Question

1. reflect quadrilateral abcd over the line y = 2 + x, and label the image abcd. rotate quadrilateral abcd counterclockwise 90° around (-2, -3) as the center of rotation. label the image abcd.

Explanation:

Step1: Recall reflection formula

The formula to reflect a point $(x_0,y_0)$ over the line $y = x + b$ (in this case $b = 2$) is given by:
First, find the line perpendicular to $y=x + 2$ passing through $(x_0,y_0)$. The slope of the perpendicular line is $- 1$. The equation of the perpendicular line is $y-y_0=-(x - x_0)$. Then find the intersection point of $y=x + 2$ and $y-y_0=-(x - x_0)$. Solving the system

$$\begin{cases}y=x + 2\\y=-x+(x_0 + y_0)\end{cases}$$

, we add the two equations: $2y=x + 2-x+(x_0 + y_0)=x_0 + y_0+2$, so $y=\frac{x_0 + y_0+2}{2}$, and $x=y - 2=\frac{x_0 + y_0+2}{2}-2=\frac{x_0 + y_0 - 2}{2}$. Let the intersection point be $P$. Then the reflected point $(x_1,y_1)$ of $(x_0,y_0)$ over $y=x + 2$ satisfies that $P$ is the mid - point of the line segment connecting $(x_0,y_0)$ and $(x_1,y_1)$. Using the mid - point formula $\frac{x_0+x_1}{2}=\frac{x_0 + y_0 - 2}{2}$ and $\frac{y_0+y_1}{2}=\frac{x_0 + y_0+2}{2}$, we get $x_1=y_0 - 2$ and $y_1=x_0+2$. Apply this formula to each vertex of quadrilateral $ABCD$ to get $A'B'C'D'$.
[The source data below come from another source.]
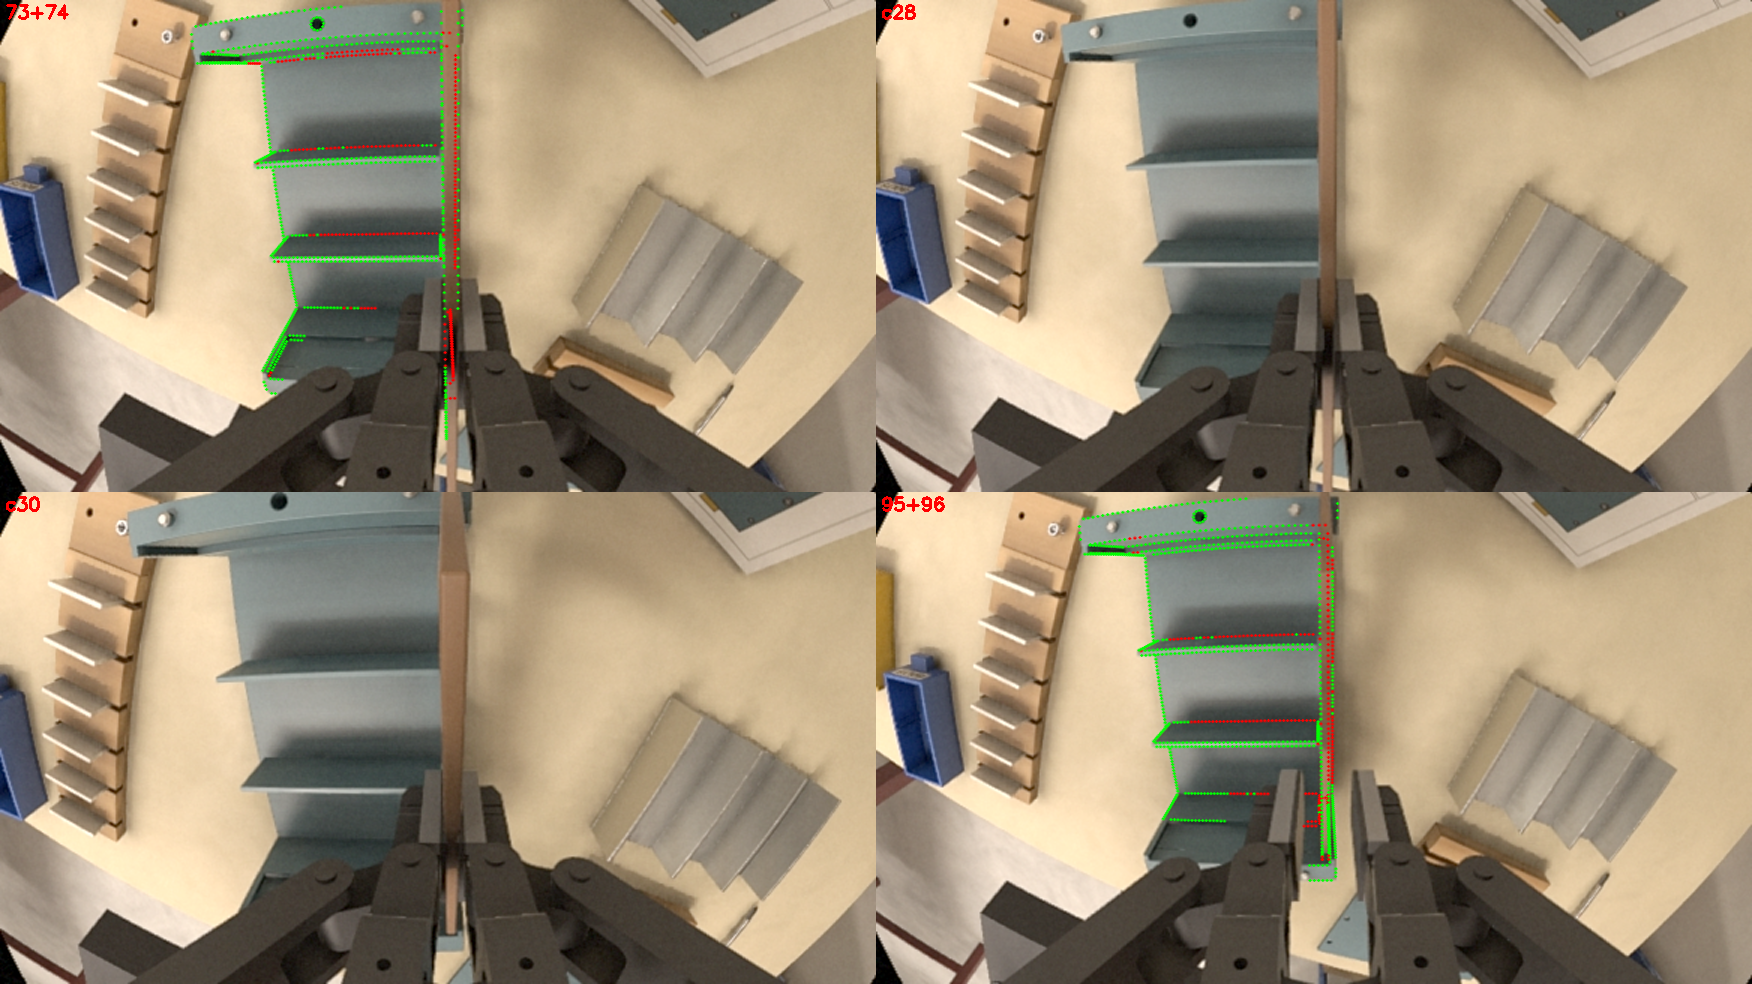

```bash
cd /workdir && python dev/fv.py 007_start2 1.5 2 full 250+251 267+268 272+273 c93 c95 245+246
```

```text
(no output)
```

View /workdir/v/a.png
Step2: Recall rotation formula

The formula to rotate a point $(x,y)$ counter - clockwise $90^{\circ}$ around the center of rotation $(a,b)$ is $(x',y')=(a-(y - b),b+(x - a))$. Here $a=-2$ and $b = - 3$. For each vertex $(x,y)$ of $A'B'C'D'$, substitute into the rotation formula: $x'=-2-(y + 3)=-y - 5$ and $y'=-3+(x + 2)=x - 1$. Apply this formula to each vertex of $A'B'C'D'$ to get the vertices of $A''B''C''D''$.

Since the coordinates of $A,B,C,D$ are not given, we cannot calculate the exact numerical values of the vertices of $A'B'C'D'$ and $A''B''C''D''$. But the general procedures for reflection and rotation are as above.

Answer:

The general steps for reflection of quadrilateral $ABCD$ over $y = x+2$ and rotation of the reflected quadrilateral $A'B'C'D'$ counter - clockwise $90^{\circ}$ around $(-2,-3)$ are described above. To get the exact coordinates of $A'B'C'D'$ and $A''B''C''D''$, the coordinates of $A,B,C,D$ need to be provided for further numerical calculations.